Denizciliğimiz acınacak durumda. Köylümüzü topraklandırmalı, ihtiyacı olana bir çift öküz ile bir saban vererek çiftçi yapmalıyız. Doğudaki aşiret, bey, ağa, şeyh düzeni Cumhuriyetle de, insanlıkla da bağdaşmaz. Bu durumu düzeltmeli, halkı kurtarmalıyız. Her yerde tefeciler halkı eziyor. Güya tarım ülkesiyiz ama ekmeklik unumuzun çoğunu dışarıdan getirtiyoruz.
Sığır vebası hayvancılığımızı öldürüyor. Doktor sayımız 337, sağlık memuru 434, ebe sayısı 136. Pek az şehirde eczane var. Salgın hastalıklar insanlarımızı kırıyor. Üç milyon insanımız trahomlu. (Gözleri kör eden bulaşıcı bir hastalık. EÇ.) Sıtma, tifüs, verem, frengi, tifo salgın halinde. (Cumhuriyet bunları yok etti. EÇ.) Bit ciddi sorun. Nüfusumuzun yarısı hasta. Bebek ölüm oranı % 60’ı geçiyor. Nüfusun % 80’i kırsal bölgede yaşıyor. Bunun önemli bölümü göçebe. Telefon, motor, makine yok. Sanayi ürünlerini dışarıdan alıyoruz. Kiremiti bile ithal ediyoruz. Elektrik yalnız İstanbul ve İzmir’in bazı semtlerinde var.
Düşmanın yaktığı köy sayısı 830. Yanan bina sayısı 114.408. Ülkeyi neredeyse yeniden kurmamız gerekiyor. Yunanistan’dan gelen göçmen sayısı 400 bini geçecek. İktisadi hayatımız da, eğitim durumumuz da içler acısı. İktisatçımız çok az. Zorunlu okuma yaşındaki çocukların ancak dörtte birini okutabiliyoruz. Halkın eğitim sorunu hiç çözülmemiş. Oysa Cumhuriyet’in insan malzemesini hazırlamalı, namus cephesini güçlendirmeliyiz. Kültür eserleri kaçırılmış, kaçırılmaya devam ediliyor.

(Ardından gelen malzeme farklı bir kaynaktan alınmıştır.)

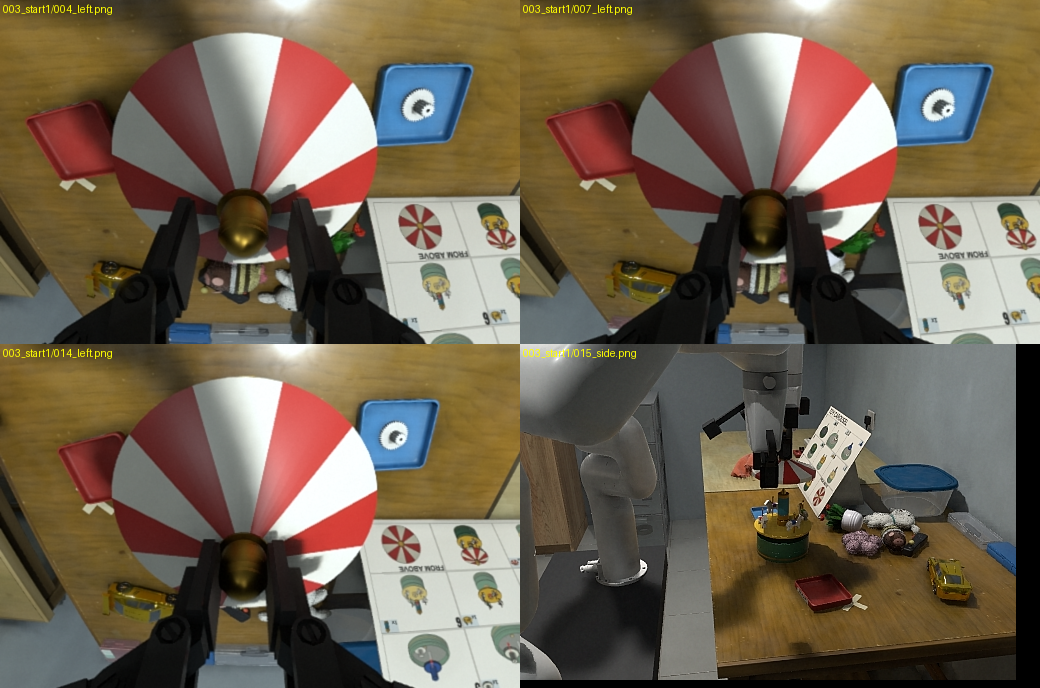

Raporlarda daha ayrıntılı, daha acı bilgiler var. Bunları Bakanlara ve parti yönetim kuruluna da ver. Genel durumu tam bilsinler. Bütçemiz, gelirimiz yetersiz. İktisadi çıkmazdan kurtulmak için geliştirdiğim bir düşüncem var. Bu düşünceyi günü gelince konuşuruz. Hedefimiz milli iktisat. Bağımsızlığın sürekli olması için iktisadi bağımsızlık temel ilkemiz olmalı. Osmanlı bu gerçeği geç fark etti. Fark ettiği zaman çok geç kalmıştı. Cumhuriyete uygun bir anayasaya gerek var. Bu zor durumdan nasıl çıkılabileceğini gösteren ne bir örnek var önümüzde, ne de bir deney. Ama yılmamak, ucuz ve geçici çarelerle yetinmemek, halkı kurtarmak için sorunları çözmek, kalkınmak, ilerlemek, milli egemenliğe dayalı uygar ve özgür bir toplum oluşturmak, yüzyılımızın düzeyine yetişmek, kısacası çağdaşlaşmak ve bu büyük ideali tam olarak başarmak zorundayız. Bu ana kadar bu ideali koruyarak geldik. Bundan sonra daha hızlı yürümek zorundayız. Bunun için gerekli yöntemi, yolu birlikte arayıp bulacağız. Yoksul ve esir ülkelere örnek olacağız. Kaderin bizim kuşağımıza yüklediği kutsal bir görev bu. Bu büyük görevin ağırlığını ve onurunu seninle paylaşmak istedim. Allah yardımcımız olsun! Gazi Mustafa Kemal.”